Knowing that our mind possesses this wonderful power of creation and self-deception, is it not reasonable for us to suspect that the body we take to be ‘I’ and the world we take to be real in our present waking state may in fact be nothing more than a mere imagination or mental projection, just like the body and world that we experience in dream? What evidence do we have that the body and world we experience in this waking state are anything other than a creation of our own mind? We may be able to point out certain differences between waking and dream, but on analysis we will discover that those differences are superficial, being concerned with quality or quantity rather than with substance.

If we compare the world drama we see in waking or dream to a drama we see on a cinema screen, we may say that the drama seen in waking is a better quality and more impressive production than that seen in dream, but both are productions none the less – productions not of some external agency but of our mind which sees them.

In substance, there is no essential difference between our experience in waking and that in dream. In both states our mind rises, attaching itself to a body by taking it to be ‘I’, and through the senses of that body it sees a world bound within the limits of time and space, and filled with numerous people and other objects, both sentient and insentient, all of which it is convinced are real. How can we prove to ourself that what we experience in the waking state exists at all outside our own imagination, any more than a dream exists outside our imagination?

When we carefully analyse our experience in our three states of waking, dream and deep sleep, it is clear that we are able to confuse our consciousness ‘I’ to be different things at different times. In waking we mistake our present body to be ‘I’, in dream we mistake some other imaginary body to be ‘I’, and in sleep we mistake unconsciousness to be ‘I’ – or at least on waking from sleep what we remember is that ‘I was unconscious’.
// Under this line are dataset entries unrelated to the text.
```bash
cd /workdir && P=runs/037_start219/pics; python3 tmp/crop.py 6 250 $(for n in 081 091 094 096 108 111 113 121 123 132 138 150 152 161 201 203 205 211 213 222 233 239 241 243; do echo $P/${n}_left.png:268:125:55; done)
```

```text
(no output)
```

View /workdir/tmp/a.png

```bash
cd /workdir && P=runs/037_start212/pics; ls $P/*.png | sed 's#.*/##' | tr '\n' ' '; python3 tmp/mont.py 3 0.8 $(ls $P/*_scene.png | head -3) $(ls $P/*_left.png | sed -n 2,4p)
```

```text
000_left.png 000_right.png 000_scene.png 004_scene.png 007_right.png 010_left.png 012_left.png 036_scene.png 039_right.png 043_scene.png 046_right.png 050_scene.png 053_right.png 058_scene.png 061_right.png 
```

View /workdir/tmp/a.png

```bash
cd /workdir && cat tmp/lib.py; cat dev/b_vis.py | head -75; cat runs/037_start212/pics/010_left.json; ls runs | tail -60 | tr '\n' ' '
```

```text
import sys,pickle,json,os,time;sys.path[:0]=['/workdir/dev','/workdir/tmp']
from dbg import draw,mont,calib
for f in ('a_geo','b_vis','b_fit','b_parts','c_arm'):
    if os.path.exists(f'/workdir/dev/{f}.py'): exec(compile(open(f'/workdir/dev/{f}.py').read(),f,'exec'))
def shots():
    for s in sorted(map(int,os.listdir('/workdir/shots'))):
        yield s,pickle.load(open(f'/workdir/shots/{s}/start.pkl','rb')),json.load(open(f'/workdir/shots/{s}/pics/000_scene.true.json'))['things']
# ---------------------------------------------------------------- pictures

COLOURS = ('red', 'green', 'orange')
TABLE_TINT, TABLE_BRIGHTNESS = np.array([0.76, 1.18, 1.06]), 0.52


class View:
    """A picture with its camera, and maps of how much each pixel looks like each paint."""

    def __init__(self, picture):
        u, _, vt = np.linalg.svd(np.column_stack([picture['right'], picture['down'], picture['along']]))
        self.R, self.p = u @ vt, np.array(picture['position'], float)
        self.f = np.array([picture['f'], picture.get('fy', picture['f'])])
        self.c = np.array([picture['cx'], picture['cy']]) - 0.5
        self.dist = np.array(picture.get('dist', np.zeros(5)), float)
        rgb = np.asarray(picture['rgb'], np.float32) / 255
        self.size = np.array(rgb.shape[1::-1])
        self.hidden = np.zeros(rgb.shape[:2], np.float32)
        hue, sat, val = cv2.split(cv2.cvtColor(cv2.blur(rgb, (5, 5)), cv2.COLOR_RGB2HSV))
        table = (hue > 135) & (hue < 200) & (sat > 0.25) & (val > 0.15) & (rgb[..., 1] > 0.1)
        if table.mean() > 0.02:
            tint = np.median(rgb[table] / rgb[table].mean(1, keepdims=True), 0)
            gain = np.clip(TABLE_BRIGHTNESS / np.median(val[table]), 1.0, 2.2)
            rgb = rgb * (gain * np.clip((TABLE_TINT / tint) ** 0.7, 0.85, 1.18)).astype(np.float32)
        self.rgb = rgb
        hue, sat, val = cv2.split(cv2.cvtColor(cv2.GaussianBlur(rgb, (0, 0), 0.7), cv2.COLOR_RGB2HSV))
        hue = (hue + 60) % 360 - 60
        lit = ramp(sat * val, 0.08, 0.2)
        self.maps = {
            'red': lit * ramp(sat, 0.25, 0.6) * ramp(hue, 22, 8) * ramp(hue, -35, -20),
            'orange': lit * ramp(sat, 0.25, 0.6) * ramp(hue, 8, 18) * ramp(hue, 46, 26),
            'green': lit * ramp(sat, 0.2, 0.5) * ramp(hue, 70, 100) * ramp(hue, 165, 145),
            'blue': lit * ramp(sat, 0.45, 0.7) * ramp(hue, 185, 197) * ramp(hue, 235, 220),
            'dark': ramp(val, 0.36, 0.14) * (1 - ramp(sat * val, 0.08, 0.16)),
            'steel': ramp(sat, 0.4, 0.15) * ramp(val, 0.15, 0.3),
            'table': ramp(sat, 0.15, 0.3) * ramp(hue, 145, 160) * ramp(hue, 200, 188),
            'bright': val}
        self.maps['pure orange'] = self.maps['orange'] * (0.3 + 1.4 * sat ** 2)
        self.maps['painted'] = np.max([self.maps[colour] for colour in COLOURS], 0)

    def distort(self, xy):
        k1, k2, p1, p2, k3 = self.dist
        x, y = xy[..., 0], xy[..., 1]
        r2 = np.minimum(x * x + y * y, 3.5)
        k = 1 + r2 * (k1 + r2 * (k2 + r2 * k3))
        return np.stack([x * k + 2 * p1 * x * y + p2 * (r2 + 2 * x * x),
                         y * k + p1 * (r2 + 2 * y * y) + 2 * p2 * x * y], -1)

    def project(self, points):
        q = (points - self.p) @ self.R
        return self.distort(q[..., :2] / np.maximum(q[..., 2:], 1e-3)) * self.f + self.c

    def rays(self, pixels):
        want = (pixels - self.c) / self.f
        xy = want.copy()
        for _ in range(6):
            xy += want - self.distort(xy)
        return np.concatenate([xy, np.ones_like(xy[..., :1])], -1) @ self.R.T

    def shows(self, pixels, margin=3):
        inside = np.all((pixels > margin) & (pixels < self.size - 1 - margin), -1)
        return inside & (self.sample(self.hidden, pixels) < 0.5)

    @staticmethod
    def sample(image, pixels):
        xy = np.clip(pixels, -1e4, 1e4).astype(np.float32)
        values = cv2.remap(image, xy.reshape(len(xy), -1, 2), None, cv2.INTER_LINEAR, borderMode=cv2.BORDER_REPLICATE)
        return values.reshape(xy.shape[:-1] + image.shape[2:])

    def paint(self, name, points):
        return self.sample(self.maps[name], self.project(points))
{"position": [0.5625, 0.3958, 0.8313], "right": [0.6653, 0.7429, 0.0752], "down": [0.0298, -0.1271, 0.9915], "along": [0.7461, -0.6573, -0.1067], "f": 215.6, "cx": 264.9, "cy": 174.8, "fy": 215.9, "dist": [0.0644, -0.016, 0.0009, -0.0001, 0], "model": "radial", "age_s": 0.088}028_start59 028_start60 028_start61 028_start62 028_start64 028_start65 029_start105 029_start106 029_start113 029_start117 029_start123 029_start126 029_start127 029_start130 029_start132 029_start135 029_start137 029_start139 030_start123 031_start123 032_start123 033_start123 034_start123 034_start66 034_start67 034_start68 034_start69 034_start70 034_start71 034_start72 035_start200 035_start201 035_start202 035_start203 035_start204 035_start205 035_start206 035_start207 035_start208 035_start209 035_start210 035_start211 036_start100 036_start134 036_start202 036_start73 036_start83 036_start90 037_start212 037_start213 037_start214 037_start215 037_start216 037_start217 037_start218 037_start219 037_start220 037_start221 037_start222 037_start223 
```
What we were in fact unconscious of in sleep was our mind, our body and the world, but not our own existence or being. Our experience in sleep was not that we ceased to exist, but only that we ceased to be aware of all the thoughts and perceptions that we are accustomed to experiencing in the waking and dream states. When we say, ‘I slept peacefully, I had no dreams, I was unaware of anything’, we are confidently affirming that ‘I’ was in sleep – that is, that we existed and knew that we existed at that time.

Because we associate consciousness with being conscious of all the thoughts and perceptions that make up our life in waking and in dream, we consider sleep to be a state of unconsciousness. But we should examine the so-called unconsciousness of sleep more carefully. The consciousness that knows thoughts and perceptions is our mind, which rises and is active in waking and dream, but which subsides in sleep. But this rising and subsiding consciousness is not our real consciousness. We are conscious not only of the two states of waking and dream, in which our mind rises to experience thoughts and perceptions, but also of a third state, sleep, in which our mind has subsided in a state devoid of thoughts and perceptions.

This fact that we are conscious of sleep as a state distinct from waking and dream clearly indicates that we are the consciousness that underlies the rising and subsiding of the transient consciousness that we call ‘mind’. The consciousness that enables us to affirm confidently, ‘I did exist in sleep, but I was unconscious of anything’, is not our ‘rising consciousness’ but our ‘being consciousness’.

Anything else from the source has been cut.